猫な彼女と卒業アルバム

@山氏

猫な彼女と卒業アルバム

「啓人、これ見てもいい?」

 咲弥は、俺が中学の時の卒業アルバムを持ってきた。

「いいけど、あんまり面白くないよ?」

「別にいい」

 楽しそうにベッドに腰かける咲弥の横に俺は腰かけた。

 咲弥がアルバムを捲っていく。

「あ、啓人いた」

 当時のクラスメートが一人一人映っている写真の中から、咲弥は俺の顔写真を指さして笑った。

「可愛い」

 あまり顔は変わっていないと思うのだが、可愛いと言われると気恥ずかしい。

 咲弥は写真と俺の顔を交互に見て、また笑う。

「なんか恥ずかしいんだけど……」

「いいじゃん」

 意地悪く咲弥が笑ってページをめくる。修学旅行や体育祭の時の写真が出てきた。

「懐かしいな」

「あんまり啓人写ってない」

「俺はあんまり目立ってなかったからね」

「ふーん」

 興味なさそうに咲弥はページをめくっていく。そして、文集のページに辿り着いた。

 この時何を書いたかあまり覚えていない。見られて恥ずかしいことを書いていないだろうか、少し心配になってきた。

「あ、啓人いた」

 俺のページに入ったようだ。何を書いたのか俺も気になって卒業アルバムを覗き込む。

 書いてあったのは、友達のことと、その時の彼女のことだった。恥ずかしいと言えば恥ずかしいのだが、見られても大丈夫なレベルのものだったことに、俺はほっと胸を撫でおろす。

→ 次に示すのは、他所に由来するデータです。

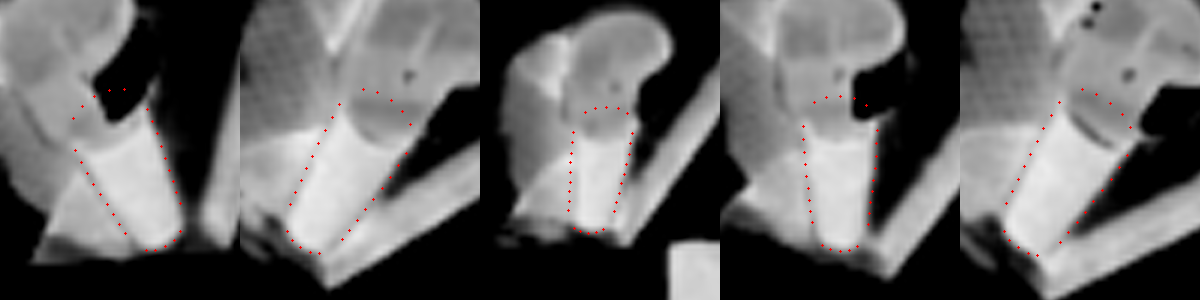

 咲弥はパタンとアルバムを閉じると、俺の方を睨んだ。

「……彼女いたの?」

「え、うん」

「なんで別れたの?」

「進路が違ったし、家も遠くなっちゃうからって……咲弥、怒ってる?」

「怒ってない」

 別に話す必要もないと、昔彼女がいたことは咲弥に言っていなかったが、何やら怒らせてしまったようだ。

「……私は」

 少しの沈黙のあと、咲弥が口を開く。

「私はずっと啓人といるよ」

 咲弥はそう言って、優しく俺を抱きしめた。俺も咲弥を抱きしめ、頭を撫でる。

「ん。ありがと、咲弥」

「だから、啓人もずっと一緒にいてね」

「うん」

 俺は咲弥を抱きしめる力を少し強めた。